Internet-Drafts are draft documents valid for a maximum of six months
and may be updated, replaced, or obsoleted by other documents at any
time. It is inappropriate to use Internet-Drafts as reference
material or to cite them other than as "work in progress."
The list of current Internet-Drafts can be accessed at
https://www.ietf.org/1id-abstracts.html
The list of Internet-Draft Shadow Directories can be accessed at
https://www.ietf.org/shadow.html
Table of Contents
1. Introduction ..................................................4
1.1. HTTP applications need State Synchronization ................4
1.2. Braid-HTTP is four extensions to HTTP .......................4
2. Versioning for Resources ......................................6
2.1. Comparison with ETag ........................................7
2.2. PUT a new version ...........................................7
2.3. GET a specific version ......................................8
2.4. GET a range of historical versions ..........................9
2.5. Rules for Version and Parents headers ......................10
3. Updates as Patches or Snapshots ..............................11
3.1. PUT an update as a patch ...................................12
3.2. GET an update as a patch ...................................13
3.3. PUT an update as a set of patches ..........................14
3.4. Using Patches: 1 for safe Partial PUTs .....................15
3.5. PUT an update with a custom patch-type .....................16
4. Subscriptions for GET ........................................17
4.1. Creating a Subscription ....................................18
4.2. Sending multiple updates per GET ...........................19
4.3. Continuing a Subscription ..................................20
4.4. Signaling "all caught up" ..................................21
4.5. Errors .....................................................21
5. Design Goals..................................................22
6. Example Use Cases ............................................22
6.1. Basic Examples .............................................22
6.1.1. Subscribing to the current temperature ...................23
6.1.2. Versioning of source code ................................24
6.1.3. Patches can append to server logs ........................24
6.2. Combination examples .......................................25
6.2.1. Resumeable uploads .......................................25
6.2.1.1. Version-Type: bytestream ...............................25
6.2.1.2. Protocol for resuming uploads ..........................25
6.2.2. Dynamic resources: animating a PNG .......................27
6.2.3. Dynamic proxies and caches ...............................28
6.2.4. Serverless chat example ..................................28
7. Related Work .................................................29
7.1. Existing IETF Standards ....................................29
7.3. IETF Work in Progress ......................................29
7.3. Web Frameworks .............................................30
8. IANA Considerations ..........................................31
8.1. Header Field Registration ..................................31
9. Security Considerations ......................................31
10. Conventions .................................................31
11. Copyright Notice .............................................32
12. References ...................................................32
12.1. Normative References .......................................32
12.2. Informative References .....................................33
13. Acknowledgements .............................................34
14. Authors' Addresses ...........................................35
1. Introduction
1.1. HTTP applications need state Synchronization, not just Transfer
HTTP [RFC9110] transfers a static version of state within a single
request and response. If the state changes, HTTP does not
automatically update clients with the new versions. This design
satisficed when webpages were mostly static and written by hand;
however today's websites are dynamic, generated from layers of state
in databases, and provide realtime updates across multiple clients
and servers. Programmers today need to *synchronize*, not just
*transfer* state, and to do this, they must work around HTTP.

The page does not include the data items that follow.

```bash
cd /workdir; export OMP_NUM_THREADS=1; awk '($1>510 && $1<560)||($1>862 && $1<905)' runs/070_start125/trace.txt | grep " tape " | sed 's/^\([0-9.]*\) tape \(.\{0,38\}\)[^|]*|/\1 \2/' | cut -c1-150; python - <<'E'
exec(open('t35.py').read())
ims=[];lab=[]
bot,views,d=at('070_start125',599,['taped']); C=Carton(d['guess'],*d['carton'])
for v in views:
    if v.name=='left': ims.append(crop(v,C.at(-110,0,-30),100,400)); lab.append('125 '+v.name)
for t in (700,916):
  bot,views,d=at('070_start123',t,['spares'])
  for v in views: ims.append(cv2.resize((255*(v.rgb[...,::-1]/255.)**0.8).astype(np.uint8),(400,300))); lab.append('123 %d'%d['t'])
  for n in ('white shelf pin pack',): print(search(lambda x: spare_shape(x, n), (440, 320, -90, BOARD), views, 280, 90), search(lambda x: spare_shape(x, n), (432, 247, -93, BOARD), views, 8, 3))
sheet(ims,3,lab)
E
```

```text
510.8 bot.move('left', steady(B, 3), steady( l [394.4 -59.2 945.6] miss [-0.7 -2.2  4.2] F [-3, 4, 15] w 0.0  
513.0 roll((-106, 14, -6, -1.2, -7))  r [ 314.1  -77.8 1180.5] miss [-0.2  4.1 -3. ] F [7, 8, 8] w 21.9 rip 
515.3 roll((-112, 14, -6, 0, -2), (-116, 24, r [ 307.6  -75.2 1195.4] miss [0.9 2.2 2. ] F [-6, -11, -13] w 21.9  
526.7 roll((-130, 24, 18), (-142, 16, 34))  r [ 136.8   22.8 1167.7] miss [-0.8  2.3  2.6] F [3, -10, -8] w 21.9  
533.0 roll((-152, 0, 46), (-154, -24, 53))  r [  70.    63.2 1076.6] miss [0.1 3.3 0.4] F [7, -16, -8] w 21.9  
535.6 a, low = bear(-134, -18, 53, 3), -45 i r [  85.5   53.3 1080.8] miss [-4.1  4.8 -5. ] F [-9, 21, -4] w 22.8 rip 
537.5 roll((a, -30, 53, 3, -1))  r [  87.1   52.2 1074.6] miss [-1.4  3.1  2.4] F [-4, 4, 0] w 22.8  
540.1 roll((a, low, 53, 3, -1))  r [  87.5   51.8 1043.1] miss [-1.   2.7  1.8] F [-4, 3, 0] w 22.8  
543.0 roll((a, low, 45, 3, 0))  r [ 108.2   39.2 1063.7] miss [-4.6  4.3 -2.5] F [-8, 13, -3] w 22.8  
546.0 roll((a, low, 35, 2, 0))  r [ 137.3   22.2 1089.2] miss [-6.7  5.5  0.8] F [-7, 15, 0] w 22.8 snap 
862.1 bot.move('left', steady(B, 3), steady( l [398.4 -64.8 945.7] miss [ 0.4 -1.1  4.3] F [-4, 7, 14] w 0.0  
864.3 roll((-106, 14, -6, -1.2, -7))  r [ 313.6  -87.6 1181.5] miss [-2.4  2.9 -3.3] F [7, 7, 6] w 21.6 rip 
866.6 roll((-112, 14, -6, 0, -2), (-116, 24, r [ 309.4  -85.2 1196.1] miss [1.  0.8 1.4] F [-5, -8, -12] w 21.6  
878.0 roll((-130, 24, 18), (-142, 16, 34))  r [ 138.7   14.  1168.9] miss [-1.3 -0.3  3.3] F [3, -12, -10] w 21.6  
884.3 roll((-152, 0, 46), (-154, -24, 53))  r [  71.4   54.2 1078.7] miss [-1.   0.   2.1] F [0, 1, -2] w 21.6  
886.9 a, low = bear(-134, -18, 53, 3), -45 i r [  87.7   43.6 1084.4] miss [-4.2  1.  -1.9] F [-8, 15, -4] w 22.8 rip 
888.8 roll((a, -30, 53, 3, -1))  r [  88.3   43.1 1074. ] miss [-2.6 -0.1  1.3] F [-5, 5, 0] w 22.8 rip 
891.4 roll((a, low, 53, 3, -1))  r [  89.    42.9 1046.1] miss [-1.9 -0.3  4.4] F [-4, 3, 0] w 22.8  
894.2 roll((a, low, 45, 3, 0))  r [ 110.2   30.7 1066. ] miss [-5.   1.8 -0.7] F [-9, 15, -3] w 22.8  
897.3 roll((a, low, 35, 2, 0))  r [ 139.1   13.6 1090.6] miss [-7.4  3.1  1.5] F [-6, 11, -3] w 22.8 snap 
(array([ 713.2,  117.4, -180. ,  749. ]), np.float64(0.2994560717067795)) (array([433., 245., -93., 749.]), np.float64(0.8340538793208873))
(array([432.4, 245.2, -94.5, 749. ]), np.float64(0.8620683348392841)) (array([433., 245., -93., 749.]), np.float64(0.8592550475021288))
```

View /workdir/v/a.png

The web has a long history of such workarounds. The original web
required users to click reload when a page changed. Javascript and
XMLHTTPRequest [XHR] made it possible to update just part of a page,
running a GET request behind the scenes. However, a GET request
still could not push server-initiated updates. To work around this,
web programmers would poll the resource with repeated GETs, which was
inefficient. Long-polling was invented to reduce redundant requests,
but still requires the client to initiate a round-trip for each
update. Server-Sent Events [SSE] finally created a standard for the
server to push events, but SSE provides semantics of an event-stream,
not an update-stream, and SSE programmers must encode the semantics
of updating a resource within the event stream. Today there is still
no standard to push updates to a resource's state.
In practice, web programmers today often give up on using standards
for "data that changes", and instead send custom messages over a
WebSocket -- a hand-rolled synchronization protocol. Unfortunately,
this forfeits the benefits of HTTP and ReST, such as caching and a
uniform interface [REST]. As the web becomes increasingly dynamic,
web applications are forced to implement additional layers of
non-standard Javascript frameworks to synchronize changes to state.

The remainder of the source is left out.